Italy has banned its high-technology fishing fleet from fishing for bluefin tuna this year. The decision, announced before the month-long fishing season began last weekend, means that 49 large purse-seine vessels capable of rounding up whole shoals of endangered bluefin will remain in port. The Italian catch quota is being given to “artisanal” vessels, fishing with long-lines.

Fishermen from the purse-seiners, who have tended to fish using spotter planes so they can catch the maximum amount of tuna, will be paid unemployment benefit.

A large number of skippers will receive nearly £5 million in compensation for decommissioning their vessels, with 30 out of the 49 being decommissioned by the end of this year.

Rumour has it that fishermen were content to stop fishing not only because they were paid handsomely to do so but because the local sub-stock of bluefin has disappeared from the fishing grounds.

EU eyes have been pointed on the Italian fleet, with a much smaller bluefin quota this year and the authorities are understood to have been wary of provoking legal action by getting into illegal fishing scandals like those which dogged the industry in 2007 and 2008.
The environmental group WWF, formerly the World Wildlife Fund, said Italy’s decision in tackling the bluefin’s decline should be seen as a good example which other countries should follow.

Dr Sergi Tudela of WWF Mediterranean said: “Italy’s decision to keep its purse seiners ashore is to be applauded and upheld as an example to follow.”

“Atlantic bluefin tuna stocks cannot resist for much longer – by all accounts the species is endangered, with current populations dwindling at less than 15 per cent of what they once were.
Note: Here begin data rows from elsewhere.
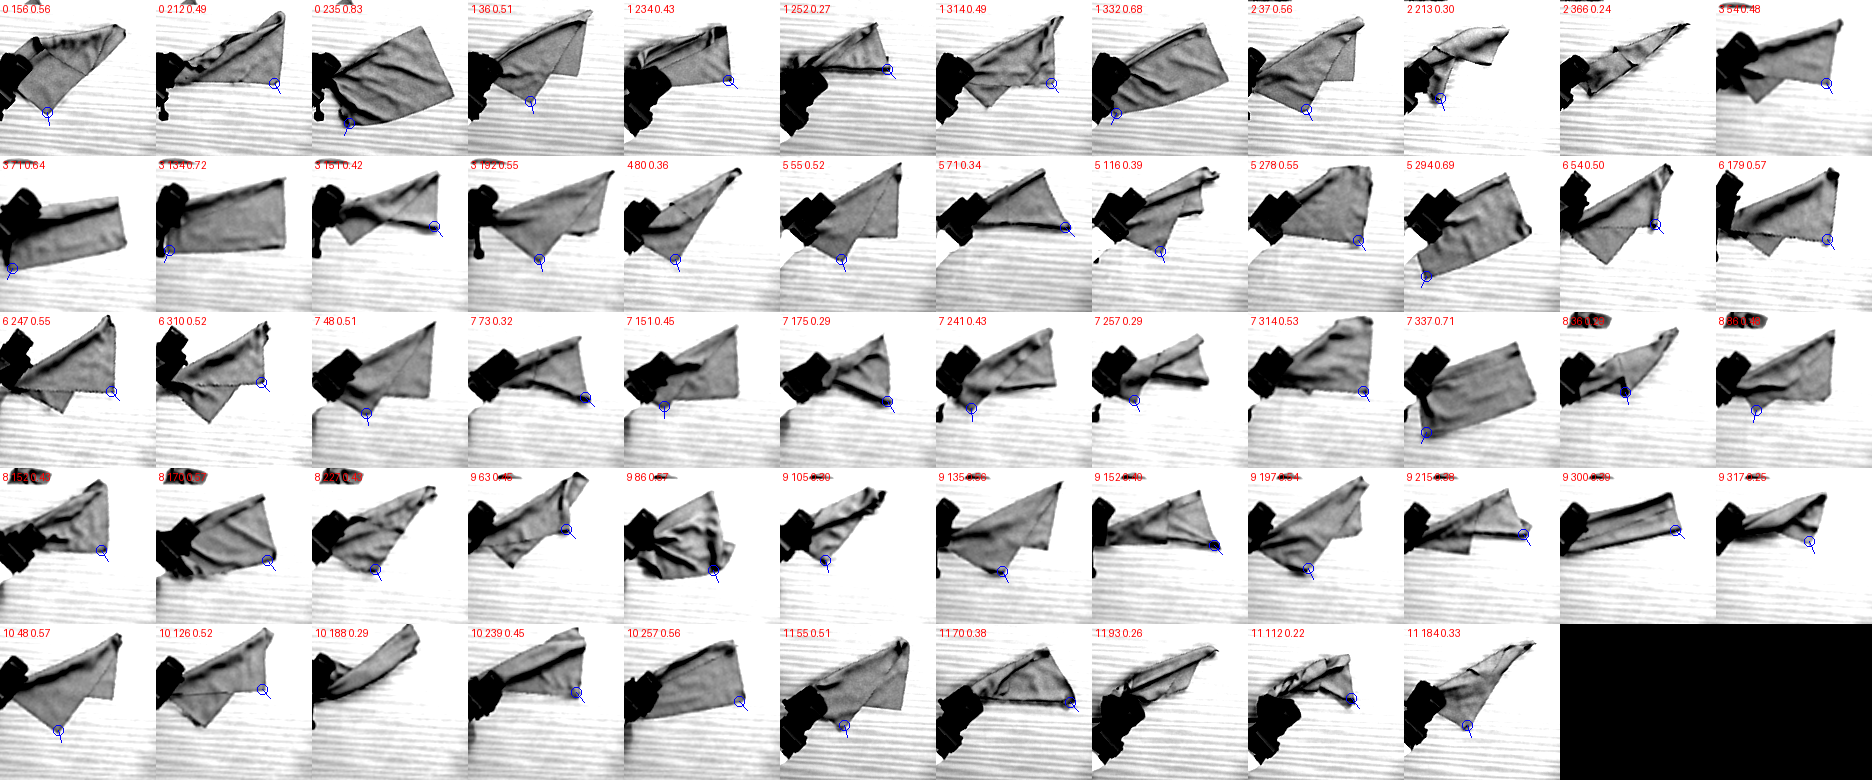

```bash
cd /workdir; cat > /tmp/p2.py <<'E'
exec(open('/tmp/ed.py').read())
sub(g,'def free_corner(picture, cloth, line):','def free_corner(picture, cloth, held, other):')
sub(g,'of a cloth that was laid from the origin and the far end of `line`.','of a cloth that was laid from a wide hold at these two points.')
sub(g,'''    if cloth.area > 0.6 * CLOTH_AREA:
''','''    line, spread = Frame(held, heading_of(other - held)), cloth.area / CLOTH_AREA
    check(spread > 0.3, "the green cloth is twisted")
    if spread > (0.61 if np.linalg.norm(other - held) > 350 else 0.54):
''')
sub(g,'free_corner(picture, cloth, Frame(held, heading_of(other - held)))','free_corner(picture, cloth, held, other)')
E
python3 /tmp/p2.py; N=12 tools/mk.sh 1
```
Nevertheless this year fleets are sanctioned to catch another 13,500 tonnes of fish, even when the rules are still widely violated.”

“WWF calls on ICCAT – the International Commission for the Conservation of Atlantic Tunas, the regional management organization in charge of the Atlantic bluefin tuna fishery – and its members to respect their commitments to sustainable fisheries management.”

“A sound recovery plan for the exhausted species must finally be imposed when ICCAT meets in Paris in November – including above all a dramatic cut in catches to well below 8,000 tonnes.”

The latest advice from renowned international scientists shows that an annual catch of 8,000 tonnes would give the Atlantic bluefin tuna at best a 50 per cent chance of recovery.